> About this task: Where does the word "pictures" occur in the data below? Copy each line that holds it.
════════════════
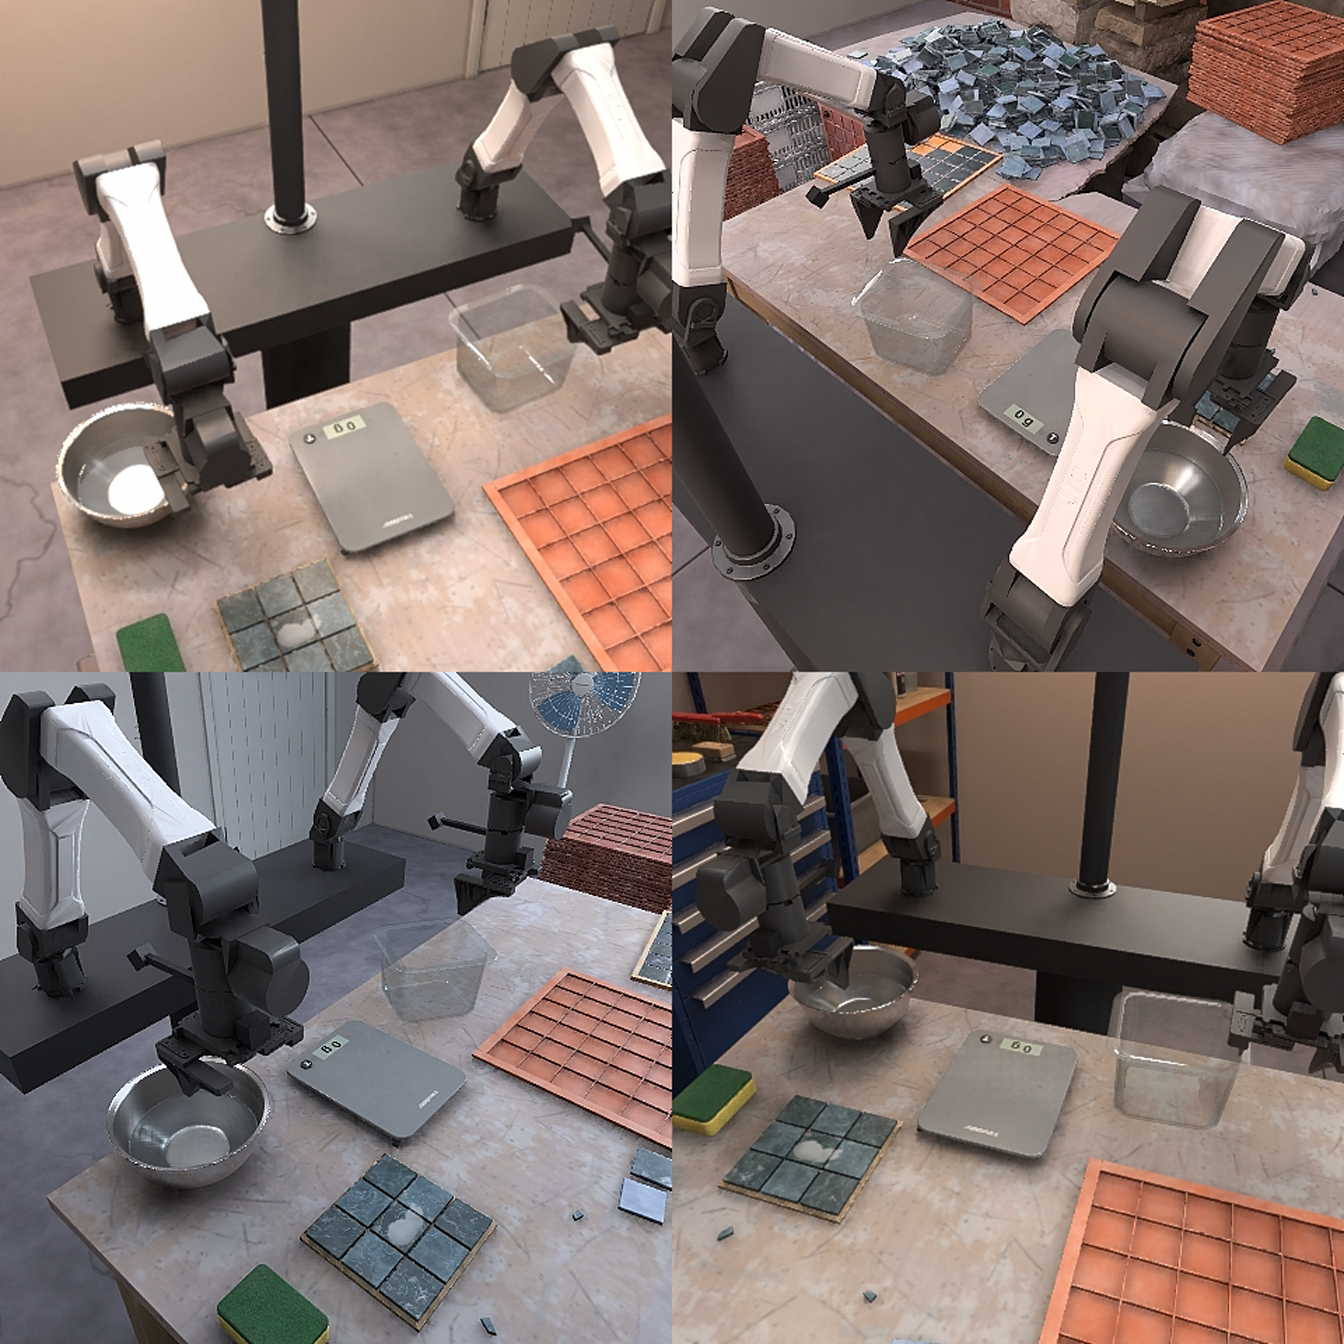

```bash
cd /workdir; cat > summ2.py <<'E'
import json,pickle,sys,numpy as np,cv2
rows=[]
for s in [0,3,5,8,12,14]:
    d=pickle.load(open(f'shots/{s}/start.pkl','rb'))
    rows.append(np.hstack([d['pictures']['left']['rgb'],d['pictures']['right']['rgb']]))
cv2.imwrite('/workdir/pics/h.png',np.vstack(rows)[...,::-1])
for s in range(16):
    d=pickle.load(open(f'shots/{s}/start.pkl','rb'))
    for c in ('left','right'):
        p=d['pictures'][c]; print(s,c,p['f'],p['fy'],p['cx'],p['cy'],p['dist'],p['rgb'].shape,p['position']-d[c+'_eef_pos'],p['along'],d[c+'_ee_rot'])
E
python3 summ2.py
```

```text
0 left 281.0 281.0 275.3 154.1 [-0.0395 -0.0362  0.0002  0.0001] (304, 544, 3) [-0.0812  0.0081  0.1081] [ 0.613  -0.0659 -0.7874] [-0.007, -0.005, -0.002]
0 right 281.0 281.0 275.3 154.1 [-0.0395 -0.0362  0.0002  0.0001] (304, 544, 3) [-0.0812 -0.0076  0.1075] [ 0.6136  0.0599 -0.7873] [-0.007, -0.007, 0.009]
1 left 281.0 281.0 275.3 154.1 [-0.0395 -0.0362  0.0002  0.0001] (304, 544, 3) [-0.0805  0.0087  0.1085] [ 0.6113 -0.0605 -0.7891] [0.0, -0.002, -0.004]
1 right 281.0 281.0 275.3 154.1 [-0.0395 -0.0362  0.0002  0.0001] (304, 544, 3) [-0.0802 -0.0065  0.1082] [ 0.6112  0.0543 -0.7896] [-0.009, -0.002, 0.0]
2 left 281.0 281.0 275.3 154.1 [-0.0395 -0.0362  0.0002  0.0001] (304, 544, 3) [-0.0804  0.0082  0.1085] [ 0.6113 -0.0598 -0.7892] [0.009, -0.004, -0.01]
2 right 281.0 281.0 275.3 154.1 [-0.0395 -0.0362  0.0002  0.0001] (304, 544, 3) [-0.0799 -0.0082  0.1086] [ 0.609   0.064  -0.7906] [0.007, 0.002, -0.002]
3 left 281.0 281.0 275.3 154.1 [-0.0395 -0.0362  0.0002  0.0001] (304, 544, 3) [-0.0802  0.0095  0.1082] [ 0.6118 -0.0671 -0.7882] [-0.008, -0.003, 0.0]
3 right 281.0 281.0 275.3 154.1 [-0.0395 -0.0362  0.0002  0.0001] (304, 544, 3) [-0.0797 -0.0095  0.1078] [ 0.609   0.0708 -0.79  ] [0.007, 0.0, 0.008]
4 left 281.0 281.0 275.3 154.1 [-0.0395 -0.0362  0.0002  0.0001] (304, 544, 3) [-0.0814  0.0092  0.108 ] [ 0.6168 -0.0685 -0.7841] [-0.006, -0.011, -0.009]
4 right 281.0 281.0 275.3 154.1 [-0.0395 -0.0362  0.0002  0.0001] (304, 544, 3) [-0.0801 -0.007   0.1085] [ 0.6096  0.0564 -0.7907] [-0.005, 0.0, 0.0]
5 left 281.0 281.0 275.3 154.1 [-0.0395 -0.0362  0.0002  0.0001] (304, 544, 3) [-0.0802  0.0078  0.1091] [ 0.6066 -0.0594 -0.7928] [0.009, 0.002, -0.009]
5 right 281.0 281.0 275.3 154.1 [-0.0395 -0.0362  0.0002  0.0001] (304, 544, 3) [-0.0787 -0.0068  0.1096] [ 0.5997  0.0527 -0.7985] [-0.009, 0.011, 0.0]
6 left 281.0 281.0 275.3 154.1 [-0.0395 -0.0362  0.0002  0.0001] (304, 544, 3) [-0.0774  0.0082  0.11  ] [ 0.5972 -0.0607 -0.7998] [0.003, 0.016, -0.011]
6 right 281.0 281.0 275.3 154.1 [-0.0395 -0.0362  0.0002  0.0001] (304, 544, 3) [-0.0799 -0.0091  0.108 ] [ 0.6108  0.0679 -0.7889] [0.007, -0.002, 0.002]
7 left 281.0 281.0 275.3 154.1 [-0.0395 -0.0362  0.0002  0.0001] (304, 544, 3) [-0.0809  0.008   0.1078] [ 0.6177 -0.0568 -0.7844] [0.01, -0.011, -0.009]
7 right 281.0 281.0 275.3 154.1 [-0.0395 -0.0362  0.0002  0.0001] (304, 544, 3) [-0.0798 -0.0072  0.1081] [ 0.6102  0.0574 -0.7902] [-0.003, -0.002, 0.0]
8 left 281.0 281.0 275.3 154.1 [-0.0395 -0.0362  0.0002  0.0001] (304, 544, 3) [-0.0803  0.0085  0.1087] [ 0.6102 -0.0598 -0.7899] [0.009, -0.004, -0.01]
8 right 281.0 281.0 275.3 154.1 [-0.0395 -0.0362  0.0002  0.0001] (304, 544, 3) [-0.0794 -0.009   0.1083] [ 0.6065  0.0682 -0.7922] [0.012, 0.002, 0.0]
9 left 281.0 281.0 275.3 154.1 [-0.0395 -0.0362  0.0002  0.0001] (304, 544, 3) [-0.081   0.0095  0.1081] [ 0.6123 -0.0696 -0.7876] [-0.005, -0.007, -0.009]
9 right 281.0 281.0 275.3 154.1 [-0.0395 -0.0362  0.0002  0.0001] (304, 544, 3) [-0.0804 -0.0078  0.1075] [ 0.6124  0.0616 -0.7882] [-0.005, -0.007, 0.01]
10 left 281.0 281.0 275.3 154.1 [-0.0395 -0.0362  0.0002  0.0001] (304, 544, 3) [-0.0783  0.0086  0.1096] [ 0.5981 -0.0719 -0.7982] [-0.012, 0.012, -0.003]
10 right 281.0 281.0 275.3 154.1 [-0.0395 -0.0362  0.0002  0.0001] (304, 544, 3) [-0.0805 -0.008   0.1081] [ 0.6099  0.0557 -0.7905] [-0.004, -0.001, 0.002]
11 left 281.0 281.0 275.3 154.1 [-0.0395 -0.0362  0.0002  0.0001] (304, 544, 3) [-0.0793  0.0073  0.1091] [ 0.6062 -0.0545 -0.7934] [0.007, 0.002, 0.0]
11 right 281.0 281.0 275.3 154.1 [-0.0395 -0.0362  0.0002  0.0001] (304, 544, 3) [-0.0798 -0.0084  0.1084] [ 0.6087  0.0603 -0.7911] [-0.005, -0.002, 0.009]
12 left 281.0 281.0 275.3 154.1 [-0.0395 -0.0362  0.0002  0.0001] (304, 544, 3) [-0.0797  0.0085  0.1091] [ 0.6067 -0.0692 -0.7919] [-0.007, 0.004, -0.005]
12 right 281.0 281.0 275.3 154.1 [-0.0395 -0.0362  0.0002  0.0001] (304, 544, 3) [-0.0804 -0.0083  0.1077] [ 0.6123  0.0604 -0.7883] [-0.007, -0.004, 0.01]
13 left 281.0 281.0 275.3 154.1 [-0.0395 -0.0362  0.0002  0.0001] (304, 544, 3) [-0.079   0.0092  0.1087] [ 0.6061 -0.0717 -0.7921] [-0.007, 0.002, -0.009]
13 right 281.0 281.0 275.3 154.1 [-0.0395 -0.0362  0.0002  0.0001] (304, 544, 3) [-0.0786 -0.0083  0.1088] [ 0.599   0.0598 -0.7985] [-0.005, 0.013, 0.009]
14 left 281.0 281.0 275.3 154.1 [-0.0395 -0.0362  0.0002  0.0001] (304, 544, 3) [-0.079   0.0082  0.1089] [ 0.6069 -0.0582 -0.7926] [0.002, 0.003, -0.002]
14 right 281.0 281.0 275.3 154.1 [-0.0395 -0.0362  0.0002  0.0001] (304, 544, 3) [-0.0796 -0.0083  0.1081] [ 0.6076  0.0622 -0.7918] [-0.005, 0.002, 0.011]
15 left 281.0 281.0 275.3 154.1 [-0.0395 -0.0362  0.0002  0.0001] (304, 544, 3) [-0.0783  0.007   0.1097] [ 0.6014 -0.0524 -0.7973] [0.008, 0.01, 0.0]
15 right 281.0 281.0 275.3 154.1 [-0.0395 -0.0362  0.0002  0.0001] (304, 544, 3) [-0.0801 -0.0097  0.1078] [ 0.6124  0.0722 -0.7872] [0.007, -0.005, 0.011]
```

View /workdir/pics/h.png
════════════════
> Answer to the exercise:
    rows.append(np.hstack([d['pictures']['left']['rgb'],d['pictures']['right']['rgb']]))
        p=d['pictures'][c]; print(s,c,p['f'],p['fy'],p['cx'],p['cy'],p['dist'],p['rgb'].shape,p['position']-d[c+'_eef_pos'],p['along'],d[c+'_ee_rot'])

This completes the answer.